How, then, did water treatment become the norm? Because the outdoor recreation community is far whiter, wealthier, and better educated than the U.S. population at large, it’s an interesting case study in how misinformation propagates through privileged communities. Asking two friends with different recreation backgrounds about their habits suggests educational programs play a significant role. “I’ve always been taught it’s good practice to keep yourself from getting sick,” says Brooke Warren, a mountain biker, skier, and rock climber based in Colorado, who typically treats her water.

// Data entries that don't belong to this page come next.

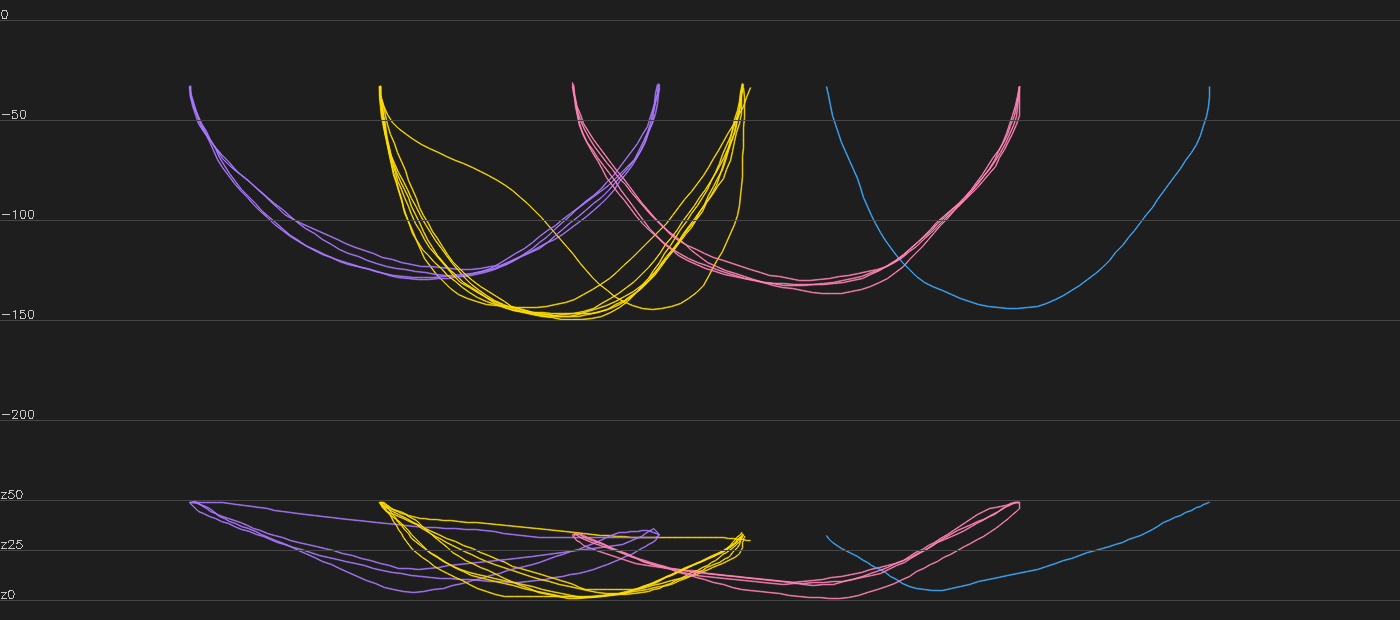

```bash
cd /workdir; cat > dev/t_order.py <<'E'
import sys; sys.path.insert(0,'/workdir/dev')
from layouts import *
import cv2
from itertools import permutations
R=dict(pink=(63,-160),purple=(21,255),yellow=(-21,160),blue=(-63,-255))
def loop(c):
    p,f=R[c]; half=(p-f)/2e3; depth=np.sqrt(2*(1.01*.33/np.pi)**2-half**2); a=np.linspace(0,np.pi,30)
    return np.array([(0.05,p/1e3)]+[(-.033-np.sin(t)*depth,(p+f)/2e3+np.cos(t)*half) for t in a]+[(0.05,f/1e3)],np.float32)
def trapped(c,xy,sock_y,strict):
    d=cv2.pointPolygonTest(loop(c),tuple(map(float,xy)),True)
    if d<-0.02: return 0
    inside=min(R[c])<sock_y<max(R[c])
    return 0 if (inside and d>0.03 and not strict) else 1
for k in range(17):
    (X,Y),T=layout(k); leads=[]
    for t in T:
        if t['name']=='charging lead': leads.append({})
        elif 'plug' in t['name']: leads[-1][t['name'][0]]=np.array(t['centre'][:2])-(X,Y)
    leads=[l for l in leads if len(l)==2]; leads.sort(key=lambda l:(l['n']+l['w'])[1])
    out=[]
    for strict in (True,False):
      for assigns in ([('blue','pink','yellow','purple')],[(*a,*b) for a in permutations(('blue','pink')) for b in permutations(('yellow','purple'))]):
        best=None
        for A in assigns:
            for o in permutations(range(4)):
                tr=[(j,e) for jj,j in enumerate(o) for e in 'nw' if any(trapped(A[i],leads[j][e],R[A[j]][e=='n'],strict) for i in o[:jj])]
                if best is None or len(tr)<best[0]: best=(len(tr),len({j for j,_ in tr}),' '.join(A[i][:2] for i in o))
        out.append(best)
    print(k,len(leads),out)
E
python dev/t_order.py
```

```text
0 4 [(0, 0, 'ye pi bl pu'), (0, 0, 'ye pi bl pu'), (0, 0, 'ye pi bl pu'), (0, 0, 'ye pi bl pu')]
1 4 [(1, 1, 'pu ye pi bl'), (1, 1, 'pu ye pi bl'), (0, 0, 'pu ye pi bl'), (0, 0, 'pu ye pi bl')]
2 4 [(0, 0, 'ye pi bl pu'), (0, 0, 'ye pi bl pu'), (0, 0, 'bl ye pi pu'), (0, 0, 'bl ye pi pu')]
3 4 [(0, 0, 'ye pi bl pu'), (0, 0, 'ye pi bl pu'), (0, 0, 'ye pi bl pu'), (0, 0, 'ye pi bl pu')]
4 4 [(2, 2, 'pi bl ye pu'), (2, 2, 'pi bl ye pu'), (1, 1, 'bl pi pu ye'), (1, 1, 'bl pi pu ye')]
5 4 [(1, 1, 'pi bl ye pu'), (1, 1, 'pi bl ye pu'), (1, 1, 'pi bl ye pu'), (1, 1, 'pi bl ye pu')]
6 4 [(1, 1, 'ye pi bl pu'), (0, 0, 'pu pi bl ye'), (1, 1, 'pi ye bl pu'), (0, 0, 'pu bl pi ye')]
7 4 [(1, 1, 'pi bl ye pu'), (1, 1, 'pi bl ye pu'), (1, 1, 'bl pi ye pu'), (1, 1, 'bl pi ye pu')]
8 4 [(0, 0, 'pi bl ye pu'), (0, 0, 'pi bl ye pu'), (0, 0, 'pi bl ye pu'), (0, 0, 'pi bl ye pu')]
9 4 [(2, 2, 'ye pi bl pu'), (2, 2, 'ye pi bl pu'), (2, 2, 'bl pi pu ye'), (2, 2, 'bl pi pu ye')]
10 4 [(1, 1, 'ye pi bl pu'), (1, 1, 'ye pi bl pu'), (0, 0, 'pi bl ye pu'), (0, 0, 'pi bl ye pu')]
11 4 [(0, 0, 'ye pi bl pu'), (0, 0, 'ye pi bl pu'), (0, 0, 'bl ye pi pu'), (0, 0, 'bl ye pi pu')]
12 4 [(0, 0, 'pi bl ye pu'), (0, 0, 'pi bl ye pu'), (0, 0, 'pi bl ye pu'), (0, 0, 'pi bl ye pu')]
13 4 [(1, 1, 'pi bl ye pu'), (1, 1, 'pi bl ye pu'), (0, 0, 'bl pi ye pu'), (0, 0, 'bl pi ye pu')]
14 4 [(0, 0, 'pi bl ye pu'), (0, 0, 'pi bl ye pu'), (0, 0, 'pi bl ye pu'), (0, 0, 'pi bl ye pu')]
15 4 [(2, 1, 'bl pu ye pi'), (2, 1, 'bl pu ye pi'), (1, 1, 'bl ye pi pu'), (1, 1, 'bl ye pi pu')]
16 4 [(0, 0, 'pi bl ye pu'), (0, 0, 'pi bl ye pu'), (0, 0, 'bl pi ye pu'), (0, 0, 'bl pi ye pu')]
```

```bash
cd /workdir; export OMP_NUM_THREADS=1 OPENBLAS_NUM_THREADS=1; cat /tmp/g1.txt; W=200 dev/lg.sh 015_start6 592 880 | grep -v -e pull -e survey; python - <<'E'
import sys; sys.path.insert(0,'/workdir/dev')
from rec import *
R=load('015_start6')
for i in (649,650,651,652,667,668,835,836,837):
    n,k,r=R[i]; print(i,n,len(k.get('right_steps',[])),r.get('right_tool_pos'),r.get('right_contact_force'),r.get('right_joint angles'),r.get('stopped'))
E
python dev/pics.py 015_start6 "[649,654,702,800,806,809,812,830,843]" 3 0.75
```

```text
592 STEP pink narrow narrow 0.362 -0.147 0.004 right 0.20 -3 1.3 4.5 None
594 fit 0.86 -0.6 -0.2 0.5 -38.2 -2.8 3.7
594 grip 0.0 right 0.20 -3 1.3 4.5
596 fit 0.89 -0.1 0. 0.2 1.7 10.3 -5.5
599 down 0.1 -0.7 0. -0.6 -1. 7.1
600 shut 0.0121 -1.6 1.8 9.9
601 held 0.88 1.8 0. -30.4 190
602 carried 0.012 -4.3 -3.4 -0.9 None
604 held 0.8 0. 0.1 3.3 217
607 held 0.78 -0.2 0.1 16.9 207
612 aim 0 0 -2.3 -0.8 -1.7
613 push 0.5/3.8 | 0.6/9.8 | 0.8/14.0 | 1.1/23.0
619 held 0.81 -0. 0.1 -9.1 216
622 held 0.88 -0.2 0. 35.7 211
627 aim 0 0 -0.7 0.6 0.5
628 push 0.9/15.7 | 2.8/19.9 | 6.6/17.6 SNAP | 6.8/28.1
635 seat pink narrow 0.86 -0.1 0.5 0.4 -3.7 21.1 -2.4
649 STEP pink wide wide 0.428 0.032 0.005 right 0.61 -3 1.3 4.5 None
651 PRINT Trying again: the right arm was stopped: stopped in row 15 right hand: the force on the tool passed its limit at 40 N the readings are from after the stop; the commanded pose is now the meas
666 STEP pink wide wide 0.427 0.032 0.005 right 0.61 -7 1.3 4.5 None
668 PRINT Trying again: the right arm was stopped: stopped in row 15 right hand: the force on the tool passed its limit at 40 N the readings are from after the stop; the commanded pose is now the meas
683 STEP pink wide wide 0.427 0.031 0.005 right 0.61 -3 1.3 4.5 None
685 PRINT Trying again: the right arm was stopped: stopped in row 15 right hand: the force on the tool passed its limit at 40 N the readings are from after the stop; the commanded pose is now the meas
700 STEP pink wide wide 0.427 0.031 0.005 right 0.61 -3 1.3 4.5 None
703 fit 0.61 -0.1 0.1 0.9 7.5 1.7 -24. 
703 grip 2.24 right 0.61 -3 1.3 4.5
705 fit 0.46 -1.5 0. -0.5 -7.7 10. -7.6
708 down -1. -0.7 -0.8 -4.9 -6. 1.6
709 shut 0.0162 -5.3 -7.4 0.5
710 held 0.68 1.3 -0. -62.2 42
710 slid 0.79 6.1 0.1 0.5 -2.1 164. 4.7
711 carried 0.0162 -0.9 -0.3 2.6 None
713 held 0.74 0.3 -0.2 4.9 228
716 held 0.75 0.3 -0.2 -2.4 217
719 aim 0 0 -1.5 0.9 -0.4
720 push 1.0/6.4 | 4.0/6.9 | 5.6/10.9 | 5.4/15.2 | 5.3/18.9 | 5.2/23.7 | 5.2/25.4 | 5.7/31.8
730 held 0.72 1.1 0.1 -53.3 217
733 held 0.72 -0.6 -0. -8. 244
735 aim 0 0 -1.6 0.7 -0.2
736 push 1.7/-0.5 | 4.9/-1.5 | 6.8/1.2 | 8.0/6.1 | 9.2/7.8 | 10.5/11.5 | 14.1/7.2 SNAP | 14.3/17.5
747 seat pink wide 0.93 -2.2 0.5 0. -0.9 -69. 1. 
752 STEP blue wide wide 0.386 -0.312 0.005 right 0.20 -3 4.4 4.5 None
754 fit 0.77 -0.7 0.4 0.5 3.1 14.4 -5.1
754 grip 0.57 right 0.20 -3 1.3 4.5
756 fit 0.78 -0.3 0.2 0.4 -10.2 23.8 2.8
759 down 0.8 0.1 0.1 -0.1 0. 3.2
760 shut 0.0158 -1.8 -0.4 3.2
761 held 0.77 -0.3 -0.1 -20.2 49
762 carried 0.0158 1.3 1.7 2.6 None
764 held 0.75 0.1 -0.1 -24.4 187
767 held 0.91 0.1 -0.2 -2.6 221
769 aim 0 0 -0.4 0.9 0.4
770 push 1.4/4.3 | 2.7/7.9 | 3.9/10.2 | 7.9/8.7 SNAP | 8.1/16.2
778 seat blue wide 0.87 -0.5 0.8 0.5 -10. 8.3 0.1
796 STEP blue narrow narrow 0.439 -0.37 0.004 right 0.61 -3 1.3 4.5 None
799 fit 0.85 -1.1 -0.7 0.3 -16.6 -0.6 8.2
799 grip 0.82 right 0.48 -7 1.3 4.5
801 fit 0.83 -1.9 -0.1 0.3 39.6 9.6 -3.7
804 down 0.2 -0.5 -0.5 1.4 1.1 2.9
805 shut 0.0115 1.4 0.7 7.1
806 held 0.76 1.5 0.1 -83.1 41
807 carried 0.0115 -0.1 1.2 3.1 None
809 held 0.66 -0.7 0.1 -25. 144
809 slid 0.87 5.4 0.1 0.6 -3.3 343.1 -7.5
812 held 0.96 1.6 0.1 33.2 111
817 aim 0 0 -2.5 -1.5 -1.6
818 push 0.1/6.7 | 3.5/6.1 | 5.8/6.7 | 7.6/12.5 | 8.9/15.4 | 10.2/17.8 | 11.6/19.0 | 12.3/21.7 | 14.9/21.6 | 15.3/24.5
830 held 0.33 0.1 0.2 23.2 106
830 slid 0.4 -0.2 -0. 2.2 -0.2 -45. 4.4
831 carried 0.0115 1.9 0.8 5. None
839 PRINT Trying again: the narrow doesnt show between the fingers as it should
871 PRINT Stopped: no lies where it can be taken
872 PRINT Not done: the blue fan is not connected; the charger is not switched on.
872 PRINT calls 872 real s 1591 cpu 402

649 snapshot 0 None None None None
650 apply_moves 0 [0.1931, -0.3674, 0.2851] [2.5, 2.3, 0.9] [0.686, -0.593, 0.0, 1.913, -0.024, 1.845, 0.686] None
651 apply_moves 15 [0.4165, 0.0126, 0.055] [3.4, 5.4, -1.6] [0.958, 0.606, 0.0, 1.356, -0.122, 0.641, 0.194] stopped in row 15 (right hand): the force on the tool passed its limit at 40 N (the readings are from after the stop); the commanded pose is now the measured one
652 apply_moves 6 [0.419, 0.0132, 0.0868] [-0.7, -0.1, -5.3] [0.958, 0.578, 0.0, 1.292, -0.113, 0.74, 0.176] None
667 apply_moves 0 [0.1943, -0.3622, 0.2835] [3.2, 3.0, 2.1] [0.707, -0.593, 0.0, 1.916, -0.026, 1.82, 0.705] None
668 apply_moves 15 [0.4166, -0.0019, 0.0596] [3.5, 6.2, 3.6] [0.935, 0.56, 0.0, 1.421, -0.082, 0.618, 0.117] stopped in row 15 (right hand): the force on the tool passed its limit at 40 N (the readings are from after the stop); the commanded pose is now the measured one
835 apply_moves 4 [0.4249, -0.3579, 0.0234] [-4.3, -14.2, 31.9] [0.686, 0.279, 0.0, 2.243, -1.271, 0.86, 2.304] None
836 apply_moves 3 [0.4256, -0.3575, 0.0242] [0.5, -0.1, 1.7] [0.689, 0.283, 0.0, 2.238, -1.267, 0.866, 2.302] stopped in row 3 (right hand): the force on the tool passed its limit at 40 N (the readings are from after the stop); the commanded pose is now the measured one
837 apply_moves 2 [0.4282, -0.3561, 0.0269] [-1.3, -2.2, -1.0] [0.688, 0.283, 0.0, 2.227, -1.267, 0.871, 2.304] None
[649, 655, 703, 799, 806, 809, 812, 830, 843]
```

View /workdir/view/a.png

Patrick Fink, a medical student and former mountaineering instructor for an industry-leading outdoors school, said concerns about liability may be at play, too. “While we conservatively taught our students to purify all water regardless of source, I found that many fellow guides opted not to purify their water, instead choosing selectively among water sources and drinking from them directly.” (Full disclosure: I’ve also been drinking unfiltered water in the backcountry without incident for a decade, which may have biased my perspective.)

Professional conservatism from outdoor educators can be likely traced back to a 1976 account of a giardiasis outbreak among campers in Utah implicating waterborne transmission. But four decades later, an evolving understanding of waterborne disease pathology implicates a different, more humiliating culprit for even this canonical incident: Lax hygiene standards while out of doors. “The attack rate, temporal clustering, lack of disease in other groups using the same area, and inability to isolate cysts from the implicated water all speak against waterborne disease,” writes Dr. Thomas Welch in a 2004 editorial for the journal Wilderness & Environmental Medicine, concluding that instead, details “point compellingly to hand-to-mouth transmission.” Put more simply: The afflicted campers failed to properly wash their hands after using the bathroom.

This unappetizing anecdote suggests that when it comes to water filtration, foundational knowledge is something closer to foundational myth. Of course, even if the current absence of evidence were widely discussed, it’s likely many outdoors enthusiasts would continue to treat their water out of an abundance of caution. As a personal choice that’s fine, perhaps even commendable. But life is triage, a constant series of negotiations between risks of varying severity. And how we talk about those risks matters. If the real danger comes from eating after a trip to the cathole, then that’s the point that should be emphasized—not an unsubstantiated view of all water in the mountains as suspect. In all likelihood, it’s not the water that’s gross. It’s you.